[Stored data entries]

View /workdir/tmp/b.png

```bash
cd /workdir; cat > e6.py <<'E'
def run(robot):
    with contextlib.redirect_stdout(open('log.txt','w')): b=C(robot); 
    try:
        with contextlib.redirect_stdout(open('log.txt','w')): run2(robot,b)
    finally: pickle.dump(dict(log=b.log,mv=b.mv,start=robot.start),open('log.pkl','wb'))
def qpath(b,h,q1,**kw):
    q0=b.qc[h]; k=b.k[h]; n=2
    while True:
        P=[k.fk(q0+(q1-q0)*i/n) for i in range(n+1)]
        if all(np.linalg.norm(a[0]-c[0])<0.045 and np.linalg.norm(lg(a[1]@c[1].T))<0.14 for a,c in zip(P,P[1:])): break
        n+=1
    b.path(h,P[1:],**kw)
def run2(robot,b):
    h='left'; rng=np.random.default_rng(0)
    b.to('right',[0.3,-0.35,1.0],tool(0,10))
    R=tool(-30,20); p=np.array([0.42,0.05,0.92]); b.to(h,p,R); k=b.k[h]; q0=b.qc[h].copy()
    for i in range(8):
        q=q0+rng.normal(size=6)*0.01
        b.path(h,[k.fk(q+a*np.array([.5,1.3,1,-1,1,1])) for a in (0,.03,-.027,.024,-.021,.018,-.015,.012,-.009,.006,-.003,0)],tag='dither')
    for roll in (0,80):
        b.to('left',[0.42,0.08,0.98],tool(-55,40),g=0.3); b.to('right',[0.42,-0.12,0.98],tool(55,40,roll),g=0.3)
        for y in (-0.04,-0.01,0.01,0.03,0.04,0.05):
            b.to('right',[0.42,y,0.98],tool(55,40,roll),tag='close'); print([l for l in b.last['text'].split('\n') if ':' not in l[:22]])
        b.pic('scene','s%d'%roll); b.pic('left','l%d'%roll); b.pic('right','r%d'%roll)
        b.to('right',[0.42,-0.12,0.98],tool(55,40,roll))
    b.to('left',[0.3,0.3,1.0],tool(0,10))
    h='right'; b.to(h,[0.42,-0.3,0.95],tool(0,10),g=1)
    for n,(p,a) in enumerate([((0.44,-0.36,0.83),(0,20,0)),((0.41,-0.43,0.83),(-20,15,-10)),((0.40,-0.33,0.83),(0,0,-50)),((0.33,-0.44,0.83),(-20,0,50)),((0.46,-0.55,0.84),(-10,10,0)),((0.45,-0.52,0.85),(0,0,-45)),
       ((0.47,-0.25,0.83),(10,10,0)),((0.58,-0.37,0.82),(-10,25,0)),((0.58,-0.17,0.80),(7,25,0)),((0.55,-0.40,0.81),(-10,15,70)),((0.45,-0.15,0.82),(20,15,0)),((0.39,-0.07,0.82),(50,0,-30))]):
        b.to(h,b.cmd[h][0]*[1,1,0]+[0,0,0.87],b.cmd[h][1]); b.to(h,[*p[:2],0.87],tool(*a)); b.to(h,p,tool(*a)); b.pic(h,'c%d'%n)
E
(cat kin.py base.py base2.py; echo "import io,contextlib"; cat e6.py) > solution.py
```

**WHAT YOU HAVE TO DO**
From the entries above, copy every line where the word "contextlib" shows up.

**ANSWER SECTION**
    with contextlib.redirect_stdout(open('log.txt','w')): b=C(robot); 
        with contextlib.redirect_stdout(open('log.txt','w')): run2(robot,b)
(cat kin.py base.py base2.py; echo "import io,contextlib"; cat e6.py) > solution.py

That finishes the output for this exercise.